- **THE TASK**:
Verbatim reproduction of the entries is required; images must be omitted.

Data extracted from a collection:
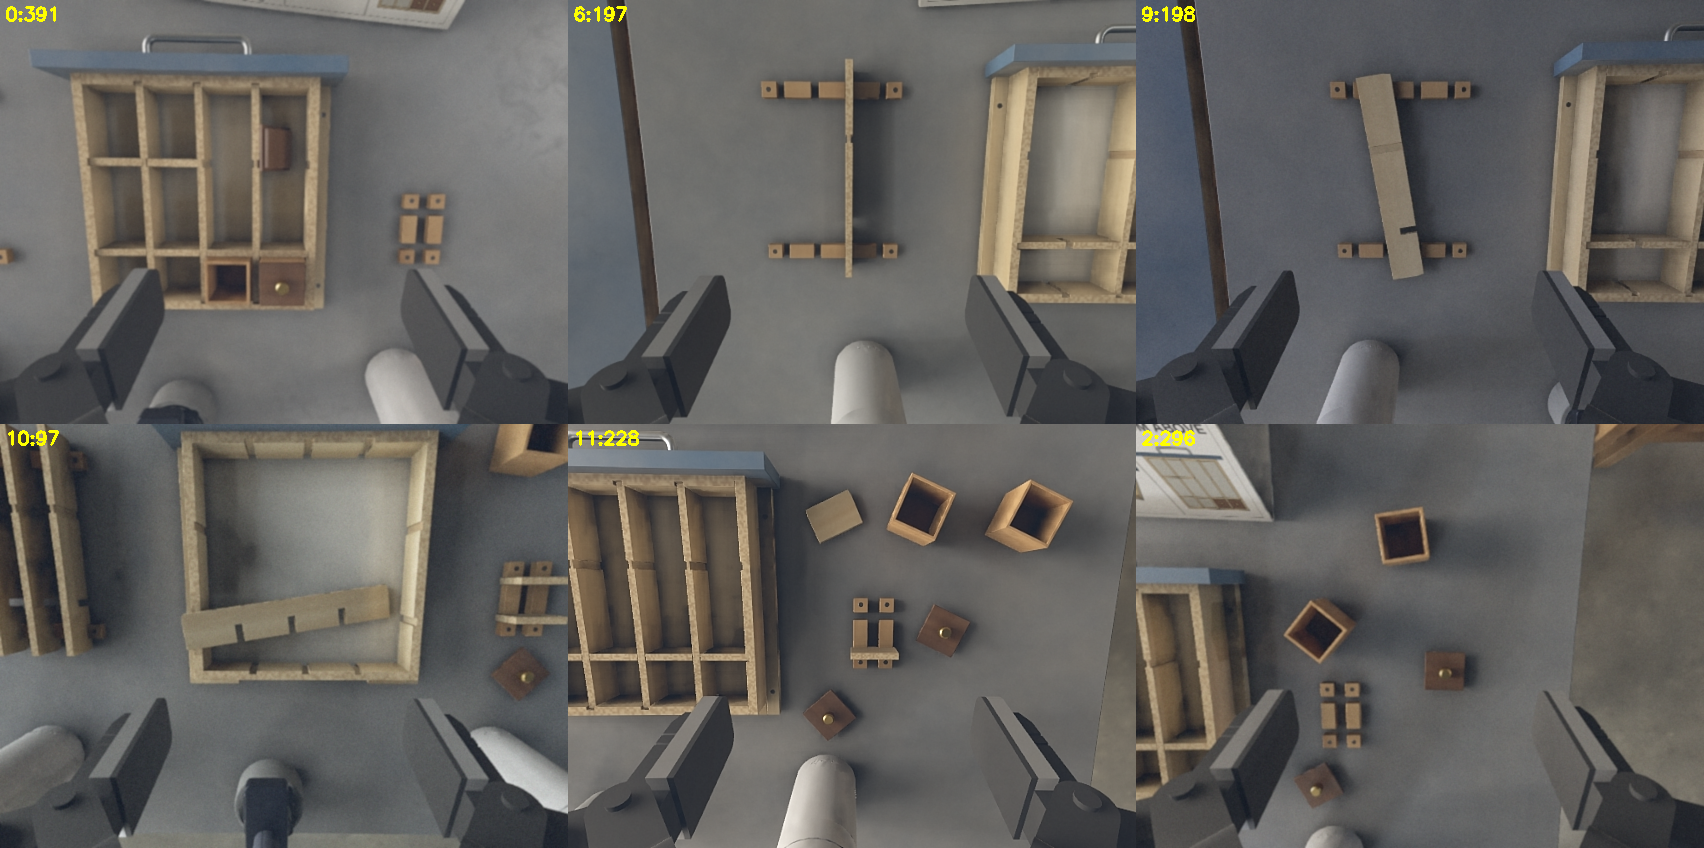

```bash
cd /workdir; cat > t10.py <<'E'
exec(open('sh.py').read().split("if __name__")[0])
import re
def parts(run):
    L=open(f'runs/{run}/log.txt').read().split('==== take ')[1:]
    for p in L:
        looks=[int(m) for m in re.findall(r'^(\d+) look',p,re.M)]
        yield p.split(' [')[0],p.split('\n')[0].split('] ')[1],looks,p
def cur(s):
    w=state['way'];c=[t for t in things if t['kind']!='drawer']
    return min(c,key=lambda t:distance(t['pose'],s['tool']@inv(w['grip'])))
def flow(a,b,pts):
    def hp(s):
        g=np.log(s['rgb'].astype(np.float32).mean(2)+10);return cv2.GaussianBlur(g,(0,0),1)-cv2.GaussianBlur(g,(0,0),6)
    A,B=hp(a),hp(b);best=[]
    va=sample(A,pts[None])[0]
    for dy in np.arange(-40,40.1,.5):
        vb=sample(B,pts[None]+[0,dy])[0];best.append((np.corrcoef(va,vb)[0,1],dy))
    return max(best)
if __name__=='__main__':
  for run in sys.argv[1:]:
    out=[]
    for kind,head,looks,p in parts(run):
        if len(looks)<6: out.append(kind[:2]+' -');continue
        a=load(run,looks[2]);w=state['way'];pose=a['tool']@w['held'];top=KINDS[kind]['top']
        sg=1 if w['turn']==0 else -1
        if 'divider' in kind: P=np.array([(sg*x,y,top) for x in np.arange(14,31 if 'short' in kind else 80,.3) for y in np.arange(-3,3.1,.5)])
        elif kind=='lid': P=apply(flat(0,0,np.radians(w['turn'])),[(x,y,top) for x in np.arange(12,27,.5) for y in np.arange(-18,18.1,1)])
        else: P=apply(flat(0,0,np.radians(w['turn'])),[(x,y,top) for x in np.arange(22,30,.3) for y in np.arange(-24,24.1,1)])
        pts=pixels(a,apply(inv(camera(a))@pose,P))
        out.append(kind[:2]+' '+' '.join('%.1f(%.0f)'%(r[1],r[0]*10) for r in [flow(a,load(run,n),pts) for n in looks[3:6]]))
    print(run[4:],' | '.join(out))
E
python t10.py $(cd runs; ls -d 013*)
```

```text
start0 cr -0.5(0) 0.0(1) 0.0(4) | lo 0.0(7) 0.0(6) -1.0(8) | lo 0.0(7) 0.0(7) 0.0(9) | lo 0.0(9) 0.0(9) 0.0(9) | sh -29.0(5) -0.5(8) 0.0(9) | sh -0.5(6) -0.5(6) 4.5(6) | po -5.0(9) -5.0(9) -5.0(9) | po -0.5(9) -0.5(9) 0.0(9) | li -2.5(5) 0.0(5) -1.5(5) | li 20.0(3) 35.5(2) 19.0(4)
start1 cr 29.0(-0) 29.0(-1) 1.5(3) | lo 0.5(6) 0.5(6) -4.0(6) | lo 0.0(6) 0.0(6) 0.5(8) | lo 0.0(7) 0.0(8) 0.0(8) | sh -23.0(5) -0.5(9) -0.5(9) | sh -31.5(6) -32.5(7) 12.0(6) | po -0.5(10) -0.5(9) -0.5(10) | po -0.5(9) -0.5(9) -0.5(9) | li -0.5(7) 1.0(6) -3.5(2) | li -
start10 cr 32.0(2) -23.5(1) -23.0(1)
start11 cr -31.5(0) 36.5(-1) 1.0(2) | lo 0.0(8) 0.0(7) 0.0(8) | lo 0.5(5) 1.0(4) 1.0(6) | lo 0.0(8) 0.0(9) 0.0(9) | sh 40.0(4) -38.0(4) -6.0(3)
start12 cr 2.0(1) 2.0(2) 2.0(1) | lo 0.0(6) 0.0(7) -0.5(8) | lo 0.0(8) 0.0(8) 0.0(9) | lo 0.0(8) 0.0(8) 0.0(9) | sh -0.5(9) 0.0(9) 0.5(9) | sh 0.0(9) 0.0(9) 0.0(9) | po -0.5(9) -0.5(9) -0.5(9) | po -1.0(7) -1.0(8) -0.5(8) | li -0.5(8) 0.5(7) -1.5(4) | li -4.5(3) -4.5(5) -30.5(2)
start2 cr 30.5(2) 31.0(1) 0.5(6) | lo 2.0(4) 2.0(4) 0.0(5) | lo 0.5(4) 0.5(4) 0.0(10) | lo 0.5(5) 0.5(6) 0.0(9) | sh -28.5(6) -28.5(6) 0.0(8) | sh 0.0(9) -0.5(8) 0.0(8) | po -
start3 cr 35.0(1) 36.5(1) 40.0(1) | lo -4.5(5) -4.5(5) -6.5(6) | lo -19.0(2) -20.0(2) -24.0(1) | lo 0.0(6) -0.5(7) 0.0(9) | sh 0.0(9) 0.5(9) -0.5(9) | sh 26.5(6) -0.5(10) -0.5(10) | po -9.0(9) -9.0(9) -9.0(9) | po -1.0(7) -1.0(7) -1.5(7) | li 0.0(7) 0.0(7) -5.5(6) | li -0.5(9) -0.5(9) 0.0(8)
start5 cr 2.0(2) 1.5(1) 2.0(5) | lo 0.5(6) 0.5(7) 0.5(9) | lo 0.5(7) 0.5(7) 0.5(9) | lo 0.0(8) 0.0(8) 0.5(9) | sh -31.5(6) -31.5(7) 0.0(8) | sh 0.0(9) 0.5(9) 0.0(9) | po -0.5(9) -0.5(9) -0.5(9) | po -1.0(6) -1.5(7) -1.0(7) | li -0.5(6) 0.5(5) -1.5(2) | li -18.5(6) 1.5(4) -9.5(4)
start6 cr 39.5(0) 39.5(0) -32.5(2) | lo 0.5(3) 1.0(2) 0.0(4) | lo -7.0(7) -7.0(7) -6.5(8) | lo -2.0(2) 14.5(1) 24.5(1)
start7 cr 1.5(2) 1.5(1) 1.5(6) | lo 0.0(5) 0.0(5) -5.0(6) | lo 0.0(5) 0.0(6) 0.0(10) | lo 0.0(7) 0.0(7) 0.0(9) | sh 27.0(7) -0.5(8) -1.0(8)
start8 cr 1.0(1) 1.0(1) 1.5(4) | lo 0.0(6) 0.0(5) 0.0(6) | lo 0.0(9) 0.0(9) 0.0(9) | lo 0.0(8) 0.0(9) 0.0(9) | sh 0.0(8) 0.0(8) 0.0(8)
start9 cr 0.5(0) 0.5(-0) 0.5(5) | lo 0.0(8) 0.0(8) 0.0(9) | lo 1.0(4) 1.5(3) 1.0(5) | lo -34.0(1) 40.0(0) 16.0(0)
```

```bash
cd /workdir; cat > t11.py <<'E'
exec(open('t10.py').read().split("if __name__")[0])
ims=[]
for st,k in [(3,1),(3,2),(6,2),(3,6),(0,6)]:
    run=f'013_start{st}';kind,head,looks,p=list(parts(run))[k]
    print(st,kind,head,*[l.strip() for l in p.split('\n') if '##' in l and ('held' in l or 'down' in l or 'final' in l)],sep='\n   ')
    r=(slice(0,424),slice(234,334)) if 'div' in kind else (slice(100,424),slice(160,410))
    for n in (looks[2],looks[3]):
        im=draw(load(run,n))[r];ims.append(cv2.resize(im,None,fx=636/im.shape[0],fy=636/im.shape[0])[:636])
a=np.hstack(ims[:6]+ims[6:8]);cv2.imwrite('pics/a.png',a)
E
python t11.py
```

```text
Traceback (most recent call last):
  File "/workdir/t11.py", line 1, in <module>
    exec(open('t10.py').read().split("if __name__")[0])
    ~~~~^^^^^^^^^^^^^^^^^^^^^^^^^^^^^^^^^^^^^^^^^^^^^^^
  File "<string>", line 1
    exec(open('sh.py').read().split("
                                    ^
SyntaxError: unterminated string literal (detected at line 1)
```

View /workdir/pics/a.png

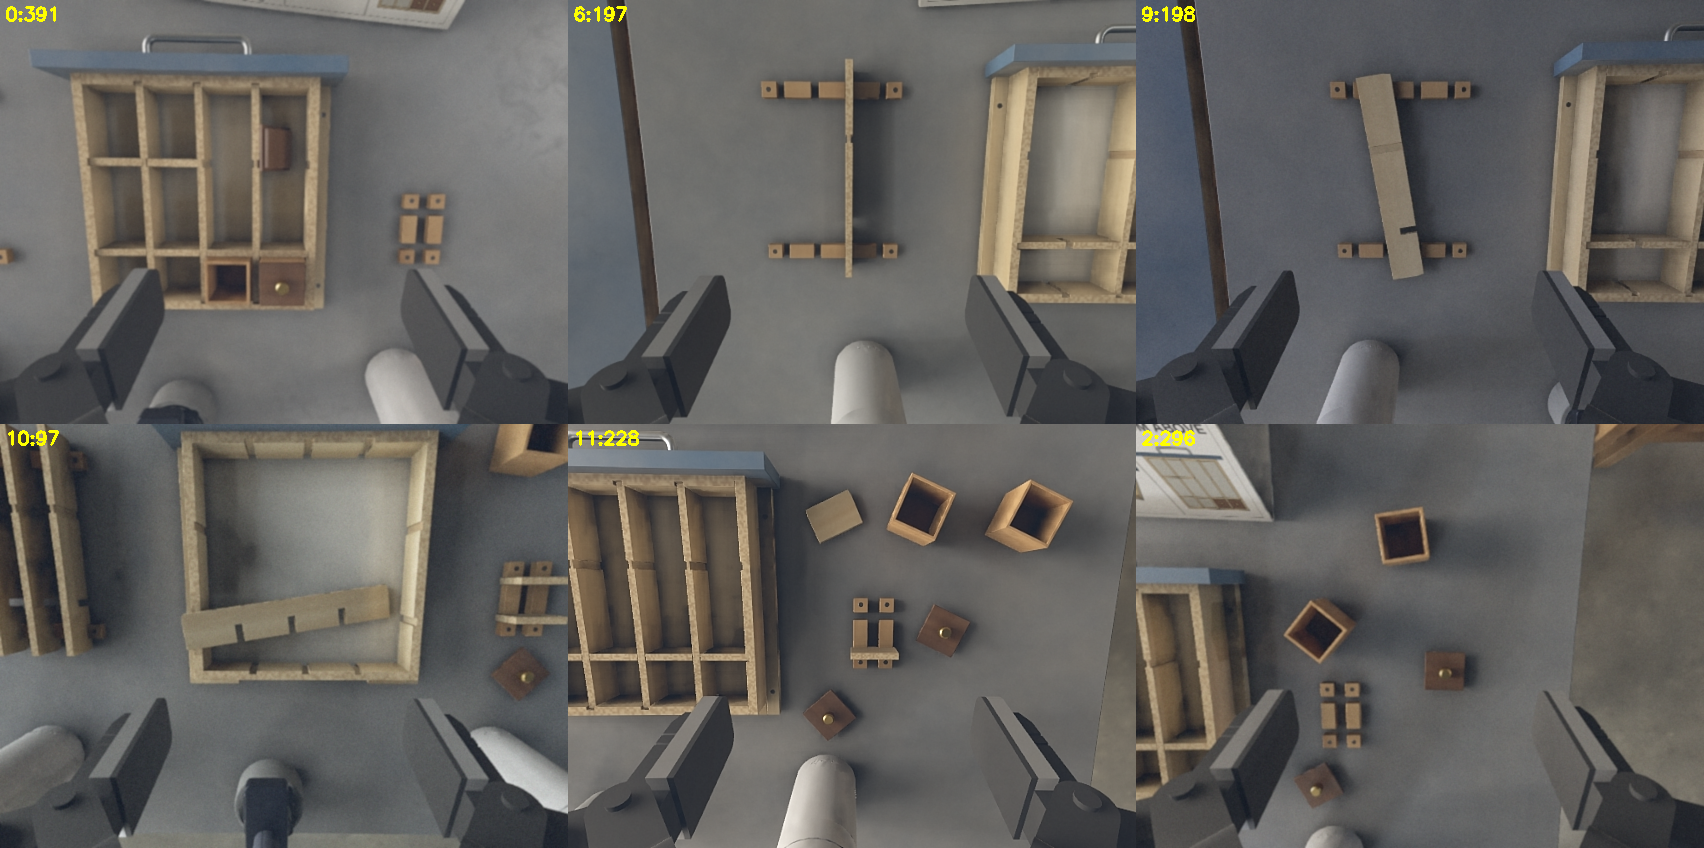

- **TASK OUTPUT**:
```bash
cd /workdir; cat > t10.py <<'E'
exec(open('sh.py').read().split("if __name__")[0])
import re
def parts(run):
    L=open(f'runs/{run}/log.txt').read().split('==== take ')[1:]
    for p in L:
        looks=[int(m) for m in re.findall(r'^(\d+) look',p,re.M)]
        yield p.split(' [')[0],p.split('\n')[0].split('] ')[1],looks,p
def cur(s):
    w=state['way'];c=[t for t in things if t['kind']!='drawer']
    return min(c,key=lambda t:distance(t['pose'],s['tool']@inv(w['grip'])))
def flow(a,b,pts):
    def hp(s):
        g=np.log(s['rgb'].astype(np.float32).mean(2)+10);return cv2.GaussianBlur(g,(0,0),1)-cv2.GaussianBlur(g,(0,0),6)
    A,B=hp(a),hp(b);best=[]
    va=sample(A,pts[None])[0]
    for dy in np.arange(-40,40.1,.5):
        vb=sample(B,pts[None]+[0,dy])[0];best.append((np.corrcoef(va,vb)[0,1],dy))
    return max(best)
if __name__=='__main__':
  for run in sys.argv[1:]:
    out=[]
    for kind,head,looks,p in parts(run):
        if len(looks)<6: out.append(kind[:2]+' -');continue
        a=load(run,looks[2]);w=state['way'];pose=a['tool']@w['held'];top=KINDS[kind]['top']
        sg=1 if w['turn']==0 else -1
        if 'divider' in kind: P=np.array([(sg*x,y,top) for x in np.arange(14,31 if 'short' in kind else 80,.3) for y in np.arange(-3,3.1,.5)])
        elif kind=='lid': P=apply(flat(0,0,np.radians(w['turn'])),[(x,y,top) for x in np.arange(12,27,.5) for y in np.arange(-18,18.1,1)])
        else: P=apply(flat(0,0,np.radians(w['turn'])),[(x,y,top) for x in np.arange(22,30,.3) for y in np.arange(-24,24.1,1)])
        pts=pixels(a,apply(inv(camera(a))@pose,P))
        out.append(kind[:2]+' '+' '.join('%.1f(%.0f)'%(r[1],r[0]*10) for r in [flow(a,load(run,n),pts) for n in looks[3:6]]))
    print(run[4:],' | '.join(out))
E
python t10.py $(cd runs; ls -d 013*)
```

```text
start0 cr -0.5(0) 0.0(1) 0.0(4) | lo 0.0(7) 0.0(6) -1.0(8) | lo 0.0(7) 0.0(7) 0.0(9) | lo 0.0(9) 0.0(9) 0.0(9) | sh -29.0(5) -0.5(8) 0.0(9) | sh -0.5(6) -0.5(6) 4.5(6) | po -5.0(9) -5.0(9) -5.0(9) | po -0.5(9) -0.5(9) 0.0(9) | li -2.5(5) 0.0(5) -1.5(5) | li 20.0(3) 35.5(2) 19.0(4)
start1 cr 29.0(-0) 29.0(-1) 1.5(3) | lo 0.5(6) 0.5(6) -4.0(6) | lo 0.0(6) 0.0(6) 0.5(8) | lo 0.0(7) 0.0(8) 0.0(8) | sh -23.0(5) -0.5(9) -0.5(9) | sh -31.5(6) -32.5(7) 12.0(6) | po -0.5(10) -0.5(9) -0.5(10) | po -0.5(9) -0.5(9) -0.5(9) | li -0.5(7) 1.0(6) -3.5(2) | li -
start10 cr 32.0(2) -23.5(1) -23.0(1)
start11 cr -31.5(0) 36.5(-1) 1.0(2) | lo 0.0(8) 0.0(7) 0.0(8) | lo 0.5(5) 1.0(4) 1.0(6) | lo 0.0(8) 0.0(9) 0.0(9) | sh 40.0(4) -38.0(4) -6.0(3)
start12 cr 2.0(1) 2.0(2) 2.0(1) | lo 0.0(6) 0.0(7) -0.5(8) | lo 0.0(8) 0.0(8) 0.0(9) | lo 0.0(8) 0.0(8) 0.0(9) | sh -0.5(9) 0.0(9) 0.5(9) | sh 0.0(9) 0.0(9) 0.0(9) | po -0.5(9) -0.5(9) -0.5(9) | po -1.0(7) -1.0(8) -0.5(8) | li -0.5(8) 0.5(7) -1.5(4) | li -4.5(3) -4.5(5) -30.5(2)
start2 cr 30.5(2) 31.0(1) 0.5(6) | lo 2.0(4) 2.0(4) 0.0(5) | lo 0.5(4) 0.5(4) 0.0(10) | lo 0.5(5) 0.5(6) 0.0(9) | sh -28.5(6) -28.5(6) 0.0(8) | sh 0.0(9) -0.5(8) 0.0(8) | po -
start3 cr 35.0(1) 36.5(1) 40.0(1) | lo -4.5(5) -4.5(5) -6.5(6) | lo -19.0(2) -20.0(2) -24.0(1) | lo 0.0(6) -0.5(7) 0.0(9) | sh 0.0(9) 0.5(9) -0.5(9) | sh 26.5(6) -0.5(10) -0.5(10) | po -9.0(9) -9.0(9) -9.0(9) | po -1.0(7) -1.0(7) -1.5(7) | li 0.0(7) 0.0(7) -5.5(6) | li -0.5(9) -0.5(9) 0.0(8)
start5 cr 2.0(2) 1.5(1) 2.0(5) | lo 0.5(6) 0.5(7) 0.5(9) | lo 0.5(7) 0.5(7) 0.5(9) | lo 0.0(8) 0.0(8) 0.5(9) | sh -31.5(6) -31.5(7) 0.0(8) | sh 0.0(9) 0.5(9) 0.0(9) | po -0.5(9) -0.5(9) -0.5(9) | po -1.0(6) -1.5(7) -1.0(7) | li -0.5(6) 0.5(5) -1.5(2) | li -18.5(6) 1.5(4) -9.5(4)
start6 cr 39.5(0) 39.5(0) -32.5(2) | lo 0.5(3) 1.0(2) 0.0(4) | lo -7.0(7) -7.0(7) -6.5(8) | lo -2.0(2) 14.5(1) 24.5(1)
start7 cr 1.5(2) 1.5(1) 1.5(6) | lo 0.0(5) 0.0(5) -5.0(6) | lo 0.0(5) 0.0(6) 0.0(10) | lo 0.0(7) 0.0(7) 0.0(9) | sh 27.0(7) -0.5(8) -1.0(8)
start8 cr 1.0(1) 1.0(1) 1.5(4) | lo 0.0(6) 0.0(5) 0.0(6) | lo 0.0(9) 0.0(9) 0.0(9) | lo 0.0(8) 0.0(9) 0.0(9) | sh 0.0(8) 0.0(8) 0.0(8)
start9 cr 0.5(0) 0.5(-0) 0.5(5) | lo 0.0(8) 0.0(8) 0.0(9) | lo 1.0(4) 1.5(3) 1.0(5) | lo -34.0(1) 40.0(0) 16.0(0)
```

```bash
cd /workdir; cat > t11.py <<'E'
exec(open('t10.py').read().split("if __name__")[0])
ims=[]
for st,k in [(3,1),(3,2),(6,2),(3,6),(0,6)]:
    run=f'013_start{st}';kind,head,looks,p=list(parts(run))[k]
    print(st,kind,head,*[l.strip() for l in p.split('\n') if '##' in l and ('held' in l or 'down' in l or 'final' in l)],sep='\n   ')
    r=(slice(0,424),slice(234,334)) if 'div' in kind else (slice(100,424),slice(160,410))
    for n in (looks[2],looks[3]):
        im=draw(load(run,n))[r];ims.append(cv2.resize(im,None,fx=636/im.shape[0],fy=636/im.shape[0])[:636])
a=np.hstack(ims[:6]+ims[6:8]);cv2.imwrite('pics/a.png',a)
E
python t11.py
```

```text
Traceback (most recent call last):
  File "/workdir/t11.py", line 1, in <module>
    exec(open('t10.py').read().split("if __name__")[0])
    ~~~~^^^^^^^^^^^^^^^^^^^^^^^^^^^^^^^^^^^^^^^^^^^^^^^
  File "<string>", line 1
    exec(open('sh.py').read().split("
                                    ^
SyntaxError: unterminated string literal (detected at line 1)
```

View /workdir/pics/a.png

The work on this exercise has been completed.